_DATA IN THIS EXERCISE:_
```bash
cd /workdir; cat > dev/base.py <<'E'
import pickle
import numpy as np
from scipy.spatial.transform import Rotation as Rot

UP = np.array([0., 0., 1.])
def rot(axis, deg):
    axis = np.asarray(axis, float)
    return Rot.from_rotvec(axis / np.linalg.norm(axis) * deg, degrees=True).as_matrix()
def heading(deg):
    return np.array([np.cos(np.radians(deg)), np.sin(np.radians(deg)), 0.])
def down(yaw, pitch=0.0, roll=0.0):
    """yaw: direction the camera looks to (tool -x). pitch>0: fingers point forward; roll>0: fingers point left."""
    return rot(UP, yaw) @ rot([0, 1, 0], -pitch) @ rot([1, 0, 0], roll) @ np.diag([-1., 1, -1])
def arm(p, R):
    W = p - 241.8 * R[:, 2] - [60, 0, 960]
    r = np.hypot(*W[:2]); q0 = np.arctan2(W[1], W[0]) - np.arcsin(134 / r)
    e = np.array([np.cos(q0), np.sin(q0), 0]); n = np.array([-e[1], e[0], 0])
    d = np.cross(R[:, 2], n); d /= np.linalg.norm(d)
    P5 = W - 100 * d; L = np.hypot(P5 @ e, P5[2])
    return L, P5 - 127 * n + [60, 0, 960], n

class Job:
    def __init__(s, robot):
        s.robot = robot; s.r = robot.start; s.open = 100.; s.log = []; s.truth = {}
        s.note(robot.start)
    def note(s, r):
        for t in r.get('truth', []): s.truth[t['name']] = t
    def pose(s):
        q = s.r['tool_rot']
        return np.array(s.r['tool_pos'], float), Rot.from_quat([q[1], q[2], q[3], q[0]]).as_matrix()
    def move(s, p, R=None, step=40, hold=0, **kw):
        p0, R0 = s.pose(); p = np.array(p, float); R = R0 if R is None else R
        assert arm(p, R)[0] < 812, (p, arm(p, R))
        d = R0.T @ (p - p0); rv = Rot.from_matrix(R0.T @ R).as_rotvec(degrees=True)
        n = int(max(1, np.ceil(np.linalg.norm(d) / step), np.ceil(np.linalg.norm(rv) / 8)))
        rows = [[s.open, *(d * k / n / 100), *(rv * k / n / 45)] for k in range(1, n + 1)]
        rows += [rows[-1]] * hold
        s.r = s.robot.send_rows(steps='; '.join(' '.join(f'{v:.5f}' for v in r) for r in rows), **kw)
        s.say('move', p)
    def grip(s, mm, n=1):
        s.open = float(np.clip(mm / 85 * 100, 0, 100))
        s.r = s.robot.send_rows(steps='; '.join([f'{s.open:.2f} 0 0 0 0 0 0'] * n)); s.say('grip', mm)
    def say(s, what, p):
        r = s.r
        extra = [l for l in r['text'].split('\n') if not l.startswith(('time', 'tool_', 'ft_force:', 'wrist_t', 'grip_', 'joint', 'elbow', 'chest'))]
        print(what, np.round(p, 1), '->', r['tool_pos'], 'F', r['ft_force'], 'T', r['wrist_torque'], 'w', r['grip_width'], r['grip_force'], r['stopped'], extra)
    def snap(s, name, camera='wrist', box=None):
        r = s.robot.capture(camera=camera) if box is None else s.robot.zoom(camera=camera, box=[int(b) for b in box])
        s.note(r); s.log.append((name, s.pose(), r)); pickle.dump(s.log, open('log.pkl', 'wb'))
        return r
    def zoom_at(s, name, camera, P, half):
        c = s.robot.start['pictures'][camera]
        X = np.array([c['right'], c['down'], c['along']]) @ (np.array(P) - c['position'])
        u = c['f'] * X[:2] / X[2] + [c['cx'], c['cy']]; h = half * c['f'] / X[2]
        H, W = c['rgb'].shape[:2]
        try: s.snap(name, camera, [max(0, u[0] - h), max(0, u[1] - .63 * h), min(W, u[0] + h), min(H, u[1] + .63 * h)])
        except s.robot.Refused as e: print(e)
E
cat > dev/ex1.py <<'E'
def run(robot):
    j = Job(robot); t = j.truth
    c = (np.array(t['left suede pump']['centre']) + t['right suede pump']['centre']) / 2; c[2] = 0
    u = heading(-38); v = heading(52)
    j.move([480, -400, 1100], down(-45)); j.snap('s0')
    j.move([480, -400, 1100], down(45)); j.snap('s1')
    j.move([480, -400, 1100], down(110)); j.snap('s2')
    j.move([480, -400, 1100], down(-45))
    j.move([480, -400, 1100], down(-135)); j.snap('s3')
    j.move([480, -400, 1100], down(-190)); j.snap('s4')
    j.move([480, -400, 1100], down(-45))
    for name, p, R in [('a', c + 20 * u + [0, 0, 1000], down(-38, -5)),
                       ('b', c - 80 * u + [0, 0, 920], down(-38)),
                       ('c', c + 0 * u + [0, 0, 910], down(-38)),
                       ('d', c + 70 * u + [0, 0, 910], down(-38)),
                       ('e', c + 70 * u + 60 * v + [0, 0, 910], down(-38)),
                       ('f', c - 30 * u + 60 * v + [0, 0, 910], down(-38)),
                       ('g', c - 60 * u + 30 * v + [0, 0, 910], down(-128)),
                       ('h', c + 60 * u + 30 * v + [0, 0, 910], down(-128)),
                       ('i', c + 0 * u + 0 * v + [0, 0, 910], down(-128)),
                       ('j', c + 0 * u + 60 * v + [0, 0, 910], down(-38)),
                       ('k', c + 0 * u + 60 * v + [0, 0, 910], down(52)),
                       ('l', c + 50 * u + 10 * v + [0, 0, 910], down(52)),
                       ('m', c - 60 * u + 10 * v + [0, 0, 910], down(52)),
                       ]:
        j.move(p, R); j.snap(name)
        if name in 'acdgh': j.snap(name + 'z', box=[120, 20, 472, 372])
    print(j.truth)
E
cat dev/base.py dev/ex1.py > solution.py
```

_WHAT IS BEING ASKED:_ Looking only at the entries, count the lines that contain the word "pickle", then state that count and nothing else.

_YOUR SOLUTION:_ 2